The senses do not all fall to sleep at once, but drop off successively: first the sight, then the smell, the taste, the hearing and lastly the touch. The sleep ended, they awake in an inverse order, touch, hearing, taste, smell, and sight.
289. The Amount of Sleep Required. No precise rule can be laid down concerning the amount of sleep required. It varies with age, occupation, temperament, and climate to a certain extent. An infant whose main business it is to grow spends the greater part of its time in sound sleep.
Adults of average age who work hard with their hands or brain, under perfectly normal physiological conditions, usually require at least eight hours of sleep. Some need less, but few require more. Personal peculiarities, and perhaps habit to a great extent, exert a marked influence. Some of the greatest men, as Napoleon I., have been very sparing sleepers. Throughout his long and active life, Frederick the Great never slept more than five or six hours in the twenty-four. On the other hand, some of the busiest brain-workers who lived to old age, as William Cullen Bryant and Henry Ward Beecher, required and took care to secure at least eight or nine hours of sound sleep every night.
In old age, less sleep is usually required than in adult life, while the aged may pa.s.s much of their time in sleep. In fact, each person learns by experience how much sleep is necessary. There is no one thing which more unfits one for prolonged mental or physical effort than the loss of natural rest.

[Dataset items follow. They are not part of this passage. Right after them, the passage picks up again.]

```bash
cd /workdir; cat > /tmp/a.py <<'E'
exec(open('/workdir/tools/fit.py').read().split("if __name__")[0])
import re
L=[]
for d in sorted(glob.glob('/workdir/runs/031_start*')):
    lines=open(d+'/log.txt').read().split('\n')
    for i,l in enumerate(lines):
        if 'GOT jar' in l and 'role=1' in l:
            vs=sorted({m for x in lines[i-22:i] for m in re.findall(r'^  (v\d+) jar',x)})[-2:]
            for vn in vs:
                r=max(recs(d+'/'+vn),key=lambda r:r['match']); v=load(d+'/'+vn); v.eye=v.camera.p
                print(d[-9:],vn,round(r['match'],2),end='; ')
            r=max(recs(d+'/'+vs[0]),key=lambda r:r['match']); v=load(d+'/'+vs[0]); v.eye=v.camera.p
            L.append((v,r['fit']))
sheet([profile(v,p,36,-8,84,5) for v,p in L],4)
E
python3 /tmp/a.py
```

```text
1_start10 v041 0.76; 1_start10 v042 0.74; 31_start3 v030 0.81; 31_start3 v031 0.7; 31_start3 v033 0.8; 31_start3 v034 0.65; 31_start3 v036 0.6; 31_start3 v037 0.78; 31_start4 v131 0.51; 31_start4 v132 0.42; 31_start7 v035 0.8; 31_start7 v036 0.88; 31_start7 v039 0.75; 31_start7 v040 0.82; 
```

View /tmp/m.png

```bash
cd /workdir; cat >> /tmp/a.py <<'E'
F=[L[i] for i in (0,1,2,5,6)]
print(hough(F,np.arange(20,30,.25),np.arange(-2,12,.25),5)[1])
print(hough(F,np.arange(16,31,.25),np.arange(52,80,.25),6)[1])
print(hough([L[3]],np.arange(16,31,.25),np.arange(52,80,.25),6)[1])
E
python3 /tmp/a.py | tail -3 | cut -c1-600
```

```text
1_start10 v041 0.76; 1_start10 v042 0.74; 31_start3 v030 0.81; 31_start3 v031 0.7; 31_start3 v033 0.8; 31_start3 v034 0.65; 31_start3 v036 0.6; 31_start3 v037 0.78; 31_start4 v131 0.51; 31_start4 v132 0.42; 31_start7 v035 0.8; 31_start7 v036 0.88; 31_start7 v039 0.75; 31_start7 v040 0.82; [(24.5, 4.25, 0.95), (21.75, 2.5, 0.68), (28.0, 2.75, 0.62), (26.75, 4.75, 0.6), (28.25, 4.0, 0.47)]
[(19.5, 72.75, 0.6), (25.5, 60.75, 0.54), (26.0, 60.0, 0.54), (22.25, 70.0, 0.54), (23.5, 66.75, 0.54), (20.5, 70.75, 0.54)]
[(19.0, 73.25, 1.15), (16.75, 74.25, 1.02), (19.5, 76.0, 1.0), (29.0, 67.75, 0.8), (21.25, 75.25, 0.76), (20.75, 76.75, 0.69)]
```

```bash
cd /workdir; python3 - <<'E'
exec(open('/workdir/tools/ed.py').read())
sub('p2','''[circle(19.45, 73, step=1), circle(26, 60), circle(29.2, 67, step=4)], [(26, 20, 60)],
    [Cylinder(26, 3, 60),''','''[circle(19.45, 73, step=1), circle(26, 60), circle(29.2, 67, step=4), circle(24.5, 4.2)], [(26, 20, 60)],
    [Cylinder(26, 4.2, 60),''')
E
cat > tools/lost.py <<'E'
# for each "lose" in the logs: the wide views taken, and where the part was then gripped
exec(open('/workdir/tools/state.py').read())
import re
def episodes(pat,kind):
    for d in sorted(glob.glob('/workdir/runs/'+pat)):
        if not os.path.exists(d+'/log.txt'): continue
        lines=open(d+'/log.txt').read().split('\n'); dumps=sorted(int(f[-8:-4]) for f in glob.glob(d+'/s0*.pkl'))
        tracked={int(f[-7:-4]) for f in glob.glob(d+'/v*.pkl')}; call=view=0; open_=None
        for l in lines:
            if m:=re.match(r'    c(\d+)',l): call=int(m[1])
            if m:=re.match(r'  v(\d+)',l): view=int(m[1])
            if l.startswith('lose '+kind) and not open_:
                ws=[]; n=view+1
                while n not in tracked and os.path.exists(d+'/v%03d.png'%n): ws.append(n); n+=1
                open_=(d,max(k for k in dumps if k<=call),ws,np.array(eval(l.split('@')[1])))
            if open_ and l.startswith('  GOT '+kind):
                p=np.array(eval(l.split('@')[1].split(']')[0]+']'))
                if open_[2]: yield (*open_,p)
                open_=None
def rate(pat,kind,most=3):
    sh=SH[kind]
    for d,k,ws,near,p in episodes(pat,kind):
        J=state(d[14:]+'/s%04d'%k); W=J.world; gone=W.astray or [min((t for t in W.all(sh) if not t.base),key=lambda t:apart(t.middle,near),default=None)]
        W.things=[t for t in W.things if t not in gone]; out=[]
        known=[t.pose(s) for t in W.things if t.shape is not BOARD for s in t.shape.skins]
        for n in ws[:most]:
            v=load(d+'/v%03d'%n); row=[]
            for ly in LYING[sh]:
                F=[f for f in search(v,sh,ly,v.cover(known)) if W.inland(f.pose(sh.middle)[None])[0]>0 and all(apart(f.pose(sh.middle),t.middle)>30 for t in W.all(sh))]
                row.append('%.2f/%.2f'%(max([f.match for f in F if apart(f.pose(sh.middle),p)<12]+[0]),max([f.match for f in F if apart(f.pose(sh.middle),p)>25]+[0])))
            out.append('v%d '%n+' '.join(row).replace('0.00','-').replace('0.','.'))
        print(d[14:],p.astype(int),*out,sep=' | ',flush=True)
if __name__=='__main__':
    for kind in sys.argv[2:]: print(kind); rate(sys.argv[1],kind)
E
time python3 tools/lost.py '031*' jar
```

290. Practical Rules about Sleep. Children should not be played with boisterously just before the bedtime hour, nor their minds excited with weird goblin stories, or a long time may pa.s.s before the wide-open eyes and agitated nerves become composed to slumber. Disturbed or insufficient sleep is a potent factor towards producing a fretful, irritable child.
At all ages the last hour before sleep should, if possible, be spent quietly, to smooth the way towards sound and refreshing rest. The sleep induced by medicine is very often troubled and unsatisfactory. Medicines of this sort should not be taken except on the advice of a physician.
While a hearty meal should not usually be taken just before bedtime, it is not well to go to bed with a sense of positive faintness and hunger.
Rather, one should take a very light lunch of quite simple food as a support for the next eight hours.